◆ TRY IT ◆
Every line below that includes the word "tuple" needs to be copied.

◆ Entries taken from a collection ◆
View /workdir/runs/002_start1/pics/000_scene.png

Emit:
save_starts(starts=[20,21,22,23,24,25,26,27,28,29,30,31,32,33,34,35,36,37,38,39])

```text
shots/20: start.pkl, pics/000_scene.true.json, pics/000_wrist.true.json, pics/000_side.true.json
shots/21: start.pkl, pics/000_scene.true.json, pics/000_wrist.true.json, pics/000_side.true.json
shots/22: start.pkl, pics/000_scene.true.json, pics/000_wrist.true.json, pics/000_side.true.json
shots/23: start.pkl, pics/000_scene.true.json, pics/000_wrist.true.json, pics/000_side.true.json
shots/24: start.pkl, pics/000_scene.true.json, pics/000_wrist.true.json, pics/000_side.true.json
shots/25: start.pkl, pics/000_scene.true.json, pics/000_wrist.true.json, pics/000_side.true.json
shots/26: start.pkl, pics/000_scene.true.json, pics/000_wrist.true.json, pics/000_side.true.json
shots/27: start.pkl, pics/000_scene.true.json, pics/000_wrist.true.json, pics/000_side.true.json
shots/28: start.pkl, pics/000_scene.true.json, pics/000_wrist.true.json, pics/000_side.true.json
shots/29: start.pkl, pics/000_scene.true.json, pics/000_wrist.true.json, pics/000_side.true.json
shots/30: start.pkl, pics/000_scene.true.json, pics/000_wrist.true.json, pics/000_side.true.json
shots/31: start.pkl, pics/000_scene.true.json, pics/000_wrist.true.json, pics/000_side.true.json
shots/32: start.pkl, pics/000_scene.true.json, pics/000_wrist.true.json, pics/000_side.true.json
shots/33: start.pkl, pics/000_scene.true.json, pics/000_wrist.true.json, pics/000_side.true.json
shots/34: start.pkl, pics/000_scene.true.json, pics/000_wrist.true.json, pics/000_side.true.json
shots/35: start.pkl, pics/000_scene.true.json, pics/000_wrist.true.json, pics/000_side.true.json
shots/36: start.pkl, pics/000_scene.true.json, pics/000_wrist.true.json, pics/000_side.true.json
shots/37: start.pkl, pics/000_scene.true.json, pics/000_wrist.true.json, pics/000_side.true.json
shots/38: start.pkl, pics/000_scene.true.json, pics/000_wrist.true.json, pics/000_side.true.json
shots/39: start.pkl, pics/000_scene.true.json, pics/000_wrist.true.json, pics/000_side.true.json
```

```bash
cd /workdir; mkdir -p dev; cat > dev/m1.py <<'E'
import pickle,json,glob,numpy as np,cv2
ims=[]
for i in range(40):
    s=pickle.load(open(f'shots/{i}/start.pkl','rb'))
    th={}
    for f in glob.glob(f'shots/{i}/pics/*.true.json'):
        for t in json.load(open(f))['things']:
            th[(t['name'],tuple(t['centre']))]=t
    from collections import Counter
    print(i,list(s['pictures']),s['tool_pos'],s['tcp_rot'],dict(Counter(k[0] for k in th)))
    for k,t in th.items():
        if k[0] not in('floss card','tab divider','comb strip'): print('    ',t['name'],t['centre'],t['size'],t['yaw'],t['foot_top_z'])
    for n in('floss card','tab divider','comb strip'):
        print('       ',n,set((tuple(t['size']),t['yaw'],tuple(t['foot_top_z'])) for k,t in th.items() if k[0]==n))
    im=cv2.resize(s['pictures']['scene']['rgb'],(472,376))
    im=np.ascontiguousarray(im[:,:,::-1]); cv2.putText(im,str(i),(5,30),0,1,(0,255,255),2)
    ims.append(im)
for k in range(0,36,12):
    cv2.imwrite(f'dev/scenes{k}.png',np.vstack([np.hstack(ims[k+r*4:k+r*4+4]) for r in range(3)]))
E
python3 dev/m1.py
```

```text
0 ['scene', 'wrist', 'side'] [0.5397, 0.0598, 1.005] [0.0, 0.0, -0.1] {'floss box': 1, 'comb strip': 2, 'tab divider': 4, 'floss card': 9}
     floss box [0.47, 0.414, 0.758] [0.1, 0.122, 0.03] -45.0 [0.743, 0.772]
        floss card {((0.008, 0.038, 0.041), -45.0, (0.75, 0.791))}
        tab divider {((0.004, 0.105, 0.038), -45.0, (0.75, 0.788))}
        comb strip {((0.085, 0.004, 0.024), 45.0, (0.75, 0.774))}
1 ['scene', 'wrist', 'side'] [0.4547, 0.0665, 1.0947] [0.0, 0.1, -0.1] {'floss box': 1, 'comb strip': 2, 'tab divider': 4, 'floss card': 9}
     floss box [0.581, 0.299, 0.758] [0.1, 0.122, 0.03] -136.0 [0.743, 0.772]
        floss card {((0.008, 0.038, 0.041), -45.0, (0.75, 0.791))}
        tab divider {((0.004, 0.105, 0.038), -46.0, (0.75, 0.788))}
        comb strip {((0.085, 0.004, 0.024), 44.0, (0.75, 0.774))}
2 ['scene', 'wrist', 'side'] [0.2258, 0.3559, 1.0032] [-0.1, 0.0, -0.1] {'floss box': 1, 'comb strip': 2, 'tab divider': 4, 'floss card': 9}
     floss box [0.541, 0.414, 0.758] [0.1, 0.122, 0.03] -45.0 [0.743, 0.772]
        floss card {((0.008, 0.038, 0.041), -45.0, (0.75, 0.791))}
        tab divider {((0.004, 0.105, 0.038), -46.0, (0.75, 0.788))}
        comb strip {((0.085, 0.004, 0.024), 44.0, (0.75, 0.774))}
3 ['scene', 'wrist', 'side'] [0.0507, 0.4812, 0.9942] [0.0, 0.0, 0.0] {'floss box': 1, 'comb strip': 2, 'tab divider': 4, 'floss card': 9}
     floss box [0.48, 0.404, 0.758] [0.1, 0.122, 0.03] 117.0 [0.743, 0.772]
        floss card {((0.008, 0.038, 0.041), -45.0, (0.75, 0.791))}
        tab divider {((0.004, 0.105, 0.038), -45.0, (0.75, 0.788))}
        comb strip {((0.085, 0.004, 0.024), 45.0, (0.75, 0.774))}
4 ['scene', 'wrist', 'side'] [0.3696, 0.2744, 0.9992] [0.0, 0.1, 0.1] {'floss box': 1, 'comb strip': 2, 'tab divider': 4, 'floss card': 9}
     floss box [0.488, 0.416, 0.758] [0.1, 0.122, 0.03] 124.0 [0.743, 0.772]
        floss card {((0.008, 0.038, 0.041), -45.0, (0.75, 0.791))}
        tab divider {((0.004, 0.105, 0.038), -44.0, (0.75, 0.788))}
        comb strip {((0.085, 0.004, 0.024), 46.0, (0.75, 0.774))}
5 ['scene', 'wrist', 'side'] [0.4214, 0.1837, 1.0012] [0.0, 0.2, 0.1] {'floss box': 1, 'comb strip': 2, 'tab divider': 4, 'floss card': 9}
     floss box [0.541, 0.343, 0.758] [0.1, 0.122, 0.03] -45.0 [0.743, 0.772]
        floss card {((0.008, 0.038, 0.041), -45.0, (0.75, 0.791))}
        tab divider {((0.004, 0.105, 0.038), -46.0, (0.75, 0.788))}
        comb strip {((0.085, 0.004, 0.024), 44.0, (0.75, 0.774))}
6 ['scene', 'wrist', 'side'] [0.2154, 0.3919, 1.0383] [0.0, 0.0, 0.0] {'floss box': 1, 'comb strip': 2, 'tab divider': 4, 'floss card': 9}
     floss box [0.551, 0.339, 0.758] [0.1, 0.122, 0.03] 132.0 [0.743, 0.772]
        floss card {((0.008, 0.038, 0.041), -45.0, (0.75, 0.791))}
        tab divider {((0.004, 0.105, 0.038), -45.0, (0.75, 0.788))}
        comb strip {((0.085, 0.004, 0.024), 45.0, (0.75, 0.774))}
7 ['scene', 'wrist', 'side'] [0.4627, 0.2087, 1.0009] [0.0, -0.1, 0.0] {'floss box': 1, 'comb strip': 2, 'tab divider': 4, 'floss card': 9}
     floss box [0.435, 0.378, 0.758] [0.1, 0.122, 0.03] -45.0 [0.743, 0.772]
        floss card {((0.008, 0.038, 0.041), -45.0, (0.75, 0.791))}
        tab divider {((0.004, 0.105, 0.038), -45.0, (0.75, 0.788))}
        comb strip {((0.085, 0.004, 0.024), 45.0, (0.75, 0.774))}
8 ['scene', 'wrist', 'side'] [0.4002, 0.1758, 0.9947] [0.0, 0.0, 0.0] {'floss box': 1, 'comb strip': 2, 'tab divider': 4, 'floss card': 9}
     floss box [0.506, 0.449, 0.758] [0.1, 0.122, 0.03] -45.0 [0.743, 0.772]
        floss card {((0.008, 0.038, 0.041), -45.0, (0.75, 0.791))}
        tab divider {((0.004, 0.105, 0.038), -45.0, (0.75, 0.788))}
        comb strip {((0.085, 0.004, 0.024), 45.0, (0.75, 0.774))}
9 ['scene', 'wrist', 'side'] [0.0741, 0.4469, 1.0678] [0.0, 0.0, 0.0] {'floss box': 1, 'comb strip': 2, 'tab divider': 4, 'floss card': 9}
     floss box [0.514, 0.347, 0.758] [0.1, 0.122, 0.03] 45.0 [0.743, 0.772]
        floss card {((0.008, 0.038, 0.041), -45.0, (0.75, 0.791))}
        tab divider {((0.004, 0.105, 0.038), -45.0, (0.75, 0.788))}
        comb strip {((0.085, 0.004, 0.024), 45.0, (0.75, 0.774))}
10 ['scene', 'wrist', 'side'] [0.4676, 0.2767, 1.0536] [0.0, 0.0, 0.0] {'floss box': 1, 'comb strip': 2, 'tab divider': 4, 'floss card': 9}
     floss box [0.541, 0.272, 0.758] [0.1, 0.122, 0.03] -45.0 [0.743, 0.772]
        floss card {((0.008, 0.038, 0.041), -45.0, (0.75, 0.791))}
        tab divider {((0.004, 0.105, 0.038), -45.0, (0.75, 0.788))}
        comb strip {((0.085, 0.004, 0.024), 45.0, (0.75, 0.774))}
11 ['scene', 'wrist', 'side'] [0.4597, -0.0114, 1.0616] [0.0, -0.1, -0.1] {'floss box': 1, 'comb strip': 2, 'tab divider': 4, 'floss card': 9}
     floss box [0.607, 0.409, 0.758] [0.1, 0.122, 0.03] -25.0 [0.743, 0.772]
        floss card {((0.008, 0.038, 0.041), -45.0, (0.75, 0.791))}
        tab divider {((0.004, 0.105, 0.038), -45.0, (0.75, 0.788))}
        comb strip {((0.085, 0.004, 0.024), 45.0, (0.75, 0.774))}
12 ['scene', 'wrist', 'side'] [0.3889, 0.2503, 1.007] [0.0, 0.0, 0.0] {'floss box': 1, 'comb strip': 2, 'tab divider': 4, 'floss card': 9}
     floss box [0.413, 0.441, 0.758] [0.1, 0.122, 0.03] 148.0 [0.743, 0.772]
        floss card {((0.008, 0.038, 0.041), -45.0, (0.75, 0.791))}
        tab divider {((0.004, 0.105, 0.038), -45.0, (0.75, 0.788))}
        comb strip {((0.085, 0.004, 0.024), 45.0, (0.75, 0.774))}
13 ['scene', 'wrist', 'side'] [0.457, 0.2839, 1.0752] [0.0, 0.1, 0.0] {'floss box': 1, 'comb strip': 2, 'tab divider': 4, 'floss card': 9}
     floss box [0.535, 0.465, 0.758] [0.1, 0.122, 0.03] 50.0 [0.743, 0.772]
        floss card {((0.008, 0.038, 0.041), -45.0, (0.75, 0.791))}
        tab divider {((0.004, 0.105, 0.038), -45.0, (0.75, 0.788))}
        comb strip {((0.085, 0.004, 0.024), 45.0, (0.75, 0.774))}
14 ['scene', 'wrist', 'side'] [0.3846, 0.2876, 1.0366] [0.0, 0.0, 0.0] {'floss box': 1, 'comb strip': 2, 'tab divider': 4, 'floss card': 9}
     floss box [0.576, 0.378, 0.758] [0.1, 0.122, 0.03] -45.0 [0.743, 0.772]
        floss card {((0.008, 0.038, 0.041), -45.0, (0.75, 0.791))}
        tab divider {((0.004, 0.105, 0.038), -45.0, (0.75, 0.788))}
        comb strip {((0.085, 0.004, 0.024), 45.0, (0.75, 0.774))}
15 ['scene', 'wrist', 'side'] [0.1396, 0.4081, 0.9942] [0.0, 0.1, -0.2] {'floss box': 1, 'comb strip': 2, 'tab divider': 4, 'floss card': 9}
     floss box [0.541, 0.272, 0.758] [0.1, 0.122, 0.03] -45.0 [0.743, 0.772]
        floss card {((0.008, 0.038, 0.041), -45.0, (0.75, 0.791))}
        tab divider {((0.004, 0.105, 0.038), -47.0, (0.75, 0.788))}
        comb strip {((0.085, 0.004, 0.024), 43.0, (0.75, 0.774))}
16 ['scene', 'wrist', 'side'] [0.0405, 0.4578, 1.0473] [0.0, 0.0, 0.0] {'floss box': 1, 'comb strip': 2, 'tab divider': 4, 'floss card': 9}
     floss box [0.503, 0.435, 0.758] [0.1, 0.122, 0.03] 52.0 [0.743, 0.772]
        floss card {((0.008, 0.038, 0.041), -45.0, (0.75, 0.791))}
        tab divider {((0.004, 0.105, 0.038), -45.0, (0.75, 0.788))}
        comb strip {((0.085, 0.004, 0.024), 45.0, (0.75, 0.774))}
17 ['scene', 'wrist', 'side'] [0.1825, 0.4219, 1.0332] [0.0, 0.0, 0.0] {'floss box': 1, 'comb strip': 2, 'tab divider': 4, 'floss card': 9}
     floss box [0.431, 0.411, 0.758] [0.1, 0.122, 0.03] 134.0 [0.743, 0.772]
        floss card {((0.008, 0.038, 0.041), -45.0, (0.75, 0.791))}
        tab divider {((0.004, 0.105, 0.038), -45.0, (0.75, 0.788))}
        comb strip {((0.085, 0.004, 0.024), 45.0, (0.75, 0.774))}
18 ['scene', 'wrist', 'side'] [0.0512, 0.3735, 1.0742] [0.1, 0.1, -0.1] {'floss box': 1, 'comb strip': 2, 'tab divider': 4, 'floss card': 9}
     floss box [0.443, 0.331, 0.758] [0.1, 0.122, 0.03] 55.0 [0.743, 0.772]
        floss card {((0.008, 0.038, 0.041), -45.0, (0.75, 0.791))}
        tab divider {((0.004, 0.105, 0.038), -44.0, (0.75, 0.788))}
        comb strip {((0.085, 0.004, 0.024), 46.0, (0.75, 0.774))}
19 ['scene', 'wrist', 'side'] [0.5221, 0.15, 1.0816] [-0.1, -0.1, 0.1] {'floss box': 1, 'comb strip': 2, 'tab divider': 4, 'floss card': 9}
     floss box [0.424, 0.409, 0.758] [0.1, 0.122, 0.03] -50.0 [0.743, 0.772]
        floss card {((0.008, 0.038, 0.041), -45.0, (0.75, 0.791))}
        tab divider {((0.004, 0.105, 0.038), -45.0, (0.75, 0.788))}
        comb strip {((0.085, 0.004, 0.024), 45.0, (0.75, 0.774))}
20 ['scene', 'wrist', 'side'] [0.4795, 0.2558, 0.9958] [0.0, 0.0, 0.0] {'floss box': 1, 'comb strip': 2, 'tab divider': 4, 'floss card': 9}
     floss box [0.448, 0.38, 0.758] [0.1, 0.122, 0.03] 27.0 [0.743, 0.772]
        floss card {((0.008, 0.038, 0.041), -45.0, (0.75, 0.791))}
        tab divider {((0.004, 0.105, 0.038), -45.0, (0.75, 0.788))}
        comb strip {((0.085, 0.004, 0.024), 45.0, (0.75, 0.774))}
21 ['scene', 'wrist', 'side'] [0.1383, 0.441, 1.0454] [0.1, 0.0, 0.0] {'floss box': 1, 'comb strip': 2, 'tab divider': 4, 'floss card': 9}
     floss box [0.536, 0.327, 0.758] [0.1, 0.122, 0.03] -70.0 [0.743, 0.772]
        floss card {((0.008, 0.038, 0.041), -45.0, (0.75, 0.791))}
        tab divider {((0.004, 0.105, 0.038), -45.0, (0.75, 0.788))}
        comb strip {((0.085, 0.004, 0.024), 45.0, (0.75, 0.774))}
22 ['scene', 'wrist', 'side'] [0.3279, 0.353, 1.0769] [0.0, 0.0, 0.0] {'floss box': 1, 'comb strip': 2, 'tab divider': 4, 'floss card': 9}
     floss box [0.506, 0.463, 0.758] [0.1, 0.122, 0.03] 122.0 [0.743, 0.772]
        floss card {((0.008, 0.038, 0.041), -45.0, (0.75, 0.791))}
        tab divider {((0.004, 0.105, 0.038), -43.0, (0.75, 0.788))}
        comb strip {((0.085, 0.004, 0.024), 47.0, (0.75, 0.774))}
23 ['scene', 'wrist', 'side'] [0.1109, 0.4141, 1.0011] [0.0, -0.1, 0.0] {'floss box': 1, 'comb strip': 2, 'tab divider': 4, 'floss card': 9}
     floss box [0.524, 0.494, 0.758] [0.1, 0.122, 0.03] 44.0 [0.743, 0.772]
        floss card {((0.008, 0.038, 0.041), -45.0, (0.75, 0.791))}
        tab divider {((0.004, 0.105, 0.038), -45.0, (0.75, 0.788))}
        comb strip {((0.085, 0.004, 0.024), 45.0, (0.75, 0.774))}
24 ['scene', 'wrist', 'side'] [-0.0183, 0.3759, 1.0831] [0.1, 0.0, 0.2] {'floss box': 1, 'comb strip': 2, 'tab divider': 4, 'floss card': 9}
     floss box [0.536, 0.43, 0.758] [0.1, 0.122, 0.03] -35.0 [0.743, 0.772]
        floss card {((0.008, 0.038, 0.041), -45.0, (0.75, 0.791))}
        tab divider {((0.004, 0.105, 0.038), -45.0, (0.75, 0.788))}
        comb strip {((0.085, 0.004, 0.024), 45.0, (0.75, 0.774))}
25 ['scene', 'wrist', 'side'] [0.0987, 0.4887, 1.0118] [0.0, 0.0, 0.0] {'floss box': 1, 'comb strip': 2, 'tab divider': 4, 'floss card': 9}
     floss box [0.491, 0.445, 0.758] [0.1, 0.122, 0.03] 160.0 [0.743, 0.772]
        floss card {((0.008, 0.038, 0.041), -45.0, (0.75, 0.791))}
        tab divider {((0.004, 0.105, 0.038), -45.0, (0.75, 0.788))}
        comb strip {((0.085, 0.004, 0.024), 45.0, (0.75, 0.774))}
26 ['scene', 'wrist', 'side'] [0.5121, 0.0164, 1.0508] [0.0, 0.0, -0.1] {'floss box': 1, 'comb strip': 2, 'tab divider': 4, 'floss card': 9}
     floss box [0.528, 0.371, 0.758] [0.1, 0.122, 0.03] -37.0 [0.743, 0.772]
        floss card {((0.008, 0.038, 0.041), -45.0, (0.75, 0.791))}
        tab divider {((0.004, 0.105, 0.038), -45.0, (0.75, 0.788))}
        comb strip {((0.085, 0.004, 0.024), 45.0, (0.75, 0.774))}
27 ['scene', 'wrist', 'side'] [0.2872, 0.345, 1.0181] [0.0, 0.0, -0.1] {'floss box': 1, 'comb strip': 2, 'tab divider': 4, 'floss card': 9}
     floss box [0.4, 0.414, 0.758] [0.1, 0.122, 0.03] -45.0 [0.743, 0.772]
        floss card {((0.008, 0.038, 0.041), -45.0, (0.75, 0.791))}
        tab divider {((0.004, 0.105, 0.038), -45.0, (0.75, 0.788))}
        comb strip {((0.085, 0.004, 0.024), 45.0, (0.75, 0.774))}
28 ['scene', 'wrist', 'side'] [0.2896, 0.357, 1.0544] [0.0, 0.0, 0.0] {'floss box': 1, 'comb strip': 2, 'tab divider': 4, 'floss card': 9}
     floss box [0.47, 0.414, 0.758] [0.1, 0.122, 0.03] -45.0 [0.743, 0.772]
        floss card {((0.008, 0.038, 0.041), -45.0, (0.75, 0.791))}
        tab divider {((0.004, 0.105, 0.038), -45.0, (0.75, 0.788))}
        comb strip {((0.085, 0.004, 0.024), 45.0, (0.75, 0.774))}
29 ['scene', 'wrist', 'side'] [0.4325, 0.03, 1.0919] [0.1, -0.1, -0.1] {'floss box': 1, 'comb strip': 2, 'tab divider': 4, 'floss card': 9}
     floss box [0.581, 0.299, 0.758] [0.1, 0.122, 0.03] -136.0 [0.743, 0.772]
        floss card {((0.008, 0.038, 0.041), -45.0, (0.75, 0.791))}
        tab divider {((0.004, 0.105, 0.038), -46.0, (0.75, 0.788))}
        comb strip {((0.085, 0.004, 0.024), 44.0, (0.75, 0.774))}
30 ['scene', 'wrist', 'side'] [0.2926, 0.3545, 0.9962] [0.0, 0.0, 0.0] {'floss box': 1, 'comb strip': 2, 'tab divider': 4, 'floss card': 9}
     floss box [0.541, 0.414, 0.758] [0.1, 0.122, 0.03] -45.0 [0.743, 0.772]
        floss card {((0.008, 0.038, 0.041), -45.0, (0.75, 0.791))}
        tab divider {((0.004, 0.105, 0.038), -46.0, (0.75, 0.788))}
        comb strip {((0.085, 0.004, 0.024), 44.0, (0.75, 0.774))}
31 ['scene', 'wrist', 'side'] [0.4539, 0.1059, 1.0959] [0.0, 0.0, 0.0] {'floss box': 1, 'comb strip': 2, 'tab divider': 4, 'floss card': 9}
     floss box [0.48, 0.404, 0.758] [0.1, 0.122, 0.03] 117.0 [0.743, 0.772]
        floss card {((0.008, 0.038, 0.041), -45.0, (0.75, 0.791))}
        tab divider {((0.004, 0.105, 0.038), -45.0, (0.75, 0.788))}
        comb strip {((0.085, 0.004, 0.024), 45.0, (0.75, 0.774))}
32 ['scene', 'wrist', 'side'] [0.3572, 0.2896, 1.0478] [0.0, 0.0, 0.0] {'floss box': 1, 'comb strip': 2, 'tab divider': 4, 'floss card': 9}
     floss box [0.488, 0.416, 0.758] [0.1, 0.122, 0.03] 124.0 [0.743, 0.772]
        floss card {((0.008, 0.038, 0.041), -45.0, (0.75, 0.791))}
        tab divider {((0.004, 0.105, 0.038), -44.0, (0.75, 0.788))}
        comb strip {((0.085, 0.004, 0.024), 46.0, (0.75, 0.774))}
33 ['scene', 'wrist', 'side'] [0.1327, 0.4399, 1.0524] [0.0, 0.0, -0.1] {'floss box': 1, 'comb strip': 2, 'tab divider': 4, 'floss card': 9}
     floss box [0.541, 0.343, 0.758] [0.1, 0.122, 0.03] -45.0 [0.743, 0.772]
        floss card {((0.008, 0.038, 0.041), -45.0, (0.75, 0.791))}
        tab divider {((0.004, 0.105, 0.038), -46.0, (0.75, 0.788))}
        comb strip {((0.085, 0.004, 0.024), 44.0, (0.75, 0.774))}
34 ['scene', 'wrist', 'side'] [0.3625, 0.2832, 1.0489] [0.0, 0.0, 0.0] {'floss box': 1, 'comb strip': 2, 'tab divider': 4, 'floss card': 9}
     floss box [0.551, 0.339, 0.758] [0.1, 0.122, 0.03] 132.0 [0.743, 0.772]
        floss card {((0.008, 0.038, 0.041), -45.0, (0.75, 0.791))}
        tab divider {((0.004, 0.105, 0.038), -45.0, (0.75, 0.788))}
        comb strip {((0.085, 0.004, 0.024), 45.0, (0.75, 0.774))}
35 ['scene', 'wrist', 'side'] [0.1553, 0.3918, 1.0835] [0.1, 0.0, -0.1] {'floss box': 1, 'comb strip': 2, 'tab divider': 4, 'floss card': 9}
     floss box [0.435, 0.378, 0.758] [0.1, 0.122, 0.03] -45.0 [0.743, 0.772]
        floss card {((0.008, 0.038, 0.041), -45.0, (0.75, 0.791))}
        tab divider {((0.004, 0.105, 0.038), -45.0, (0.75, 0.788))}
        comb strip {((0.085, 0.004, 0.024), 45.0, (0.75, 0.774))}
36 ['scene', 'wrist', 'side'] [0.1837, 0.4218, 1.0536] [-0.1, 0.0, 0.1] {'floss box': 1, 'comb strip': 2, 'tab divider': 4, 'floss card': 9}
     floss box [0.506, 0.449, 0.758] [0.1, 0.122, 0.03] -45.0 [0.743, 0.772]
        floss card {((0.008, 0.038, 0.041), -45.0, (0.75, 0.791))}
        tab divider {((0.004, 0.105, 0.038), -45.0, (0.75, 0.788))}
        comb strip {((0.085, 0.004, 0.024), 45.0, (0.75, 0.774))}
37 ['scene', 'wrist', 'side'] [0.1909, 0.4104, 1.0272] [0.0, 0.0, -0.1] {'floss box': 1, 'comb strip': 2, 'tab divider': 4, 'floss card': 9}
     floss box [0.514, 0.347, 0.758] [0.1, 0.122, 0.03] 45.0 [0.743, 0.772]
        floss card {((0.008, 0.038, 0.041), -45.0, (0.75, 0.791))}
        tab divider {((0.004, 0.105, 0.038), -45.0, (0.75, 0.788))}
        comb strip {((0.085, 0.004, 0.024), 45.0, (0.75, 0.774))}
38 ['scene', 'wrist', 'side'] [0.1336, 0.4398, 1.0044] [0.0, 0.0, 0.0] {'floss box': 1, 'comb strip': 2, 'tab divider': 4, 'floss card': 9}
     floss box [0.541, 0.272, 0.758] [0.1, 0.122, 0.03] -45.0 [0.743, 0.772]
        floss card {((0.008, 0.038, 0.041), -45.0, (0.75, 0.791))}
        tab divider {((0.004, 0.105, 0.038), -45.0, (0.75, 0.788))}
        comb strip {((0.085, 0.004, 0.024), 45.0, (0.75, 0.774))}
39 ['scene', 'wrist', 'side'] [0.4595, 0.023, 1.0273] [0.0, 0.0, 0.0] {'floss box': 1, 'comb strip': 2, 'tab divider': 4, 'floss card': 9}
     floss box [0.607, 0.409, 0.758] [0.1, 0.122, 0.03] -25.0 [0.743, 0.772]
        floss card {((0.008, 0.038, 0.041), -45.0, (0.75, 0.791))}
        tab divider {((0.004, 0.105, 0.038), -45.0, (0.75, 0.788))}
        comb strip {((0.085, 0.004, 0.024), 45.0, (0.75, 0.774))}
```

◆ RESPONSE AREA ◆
            th[(t['name'],tuple(t['centre']))]=t
        print('       ',n,set((tuple(t['size']),t['yaw'],tuple(t['foot_top_z'])) for k,t in th.items() if k[0]==n))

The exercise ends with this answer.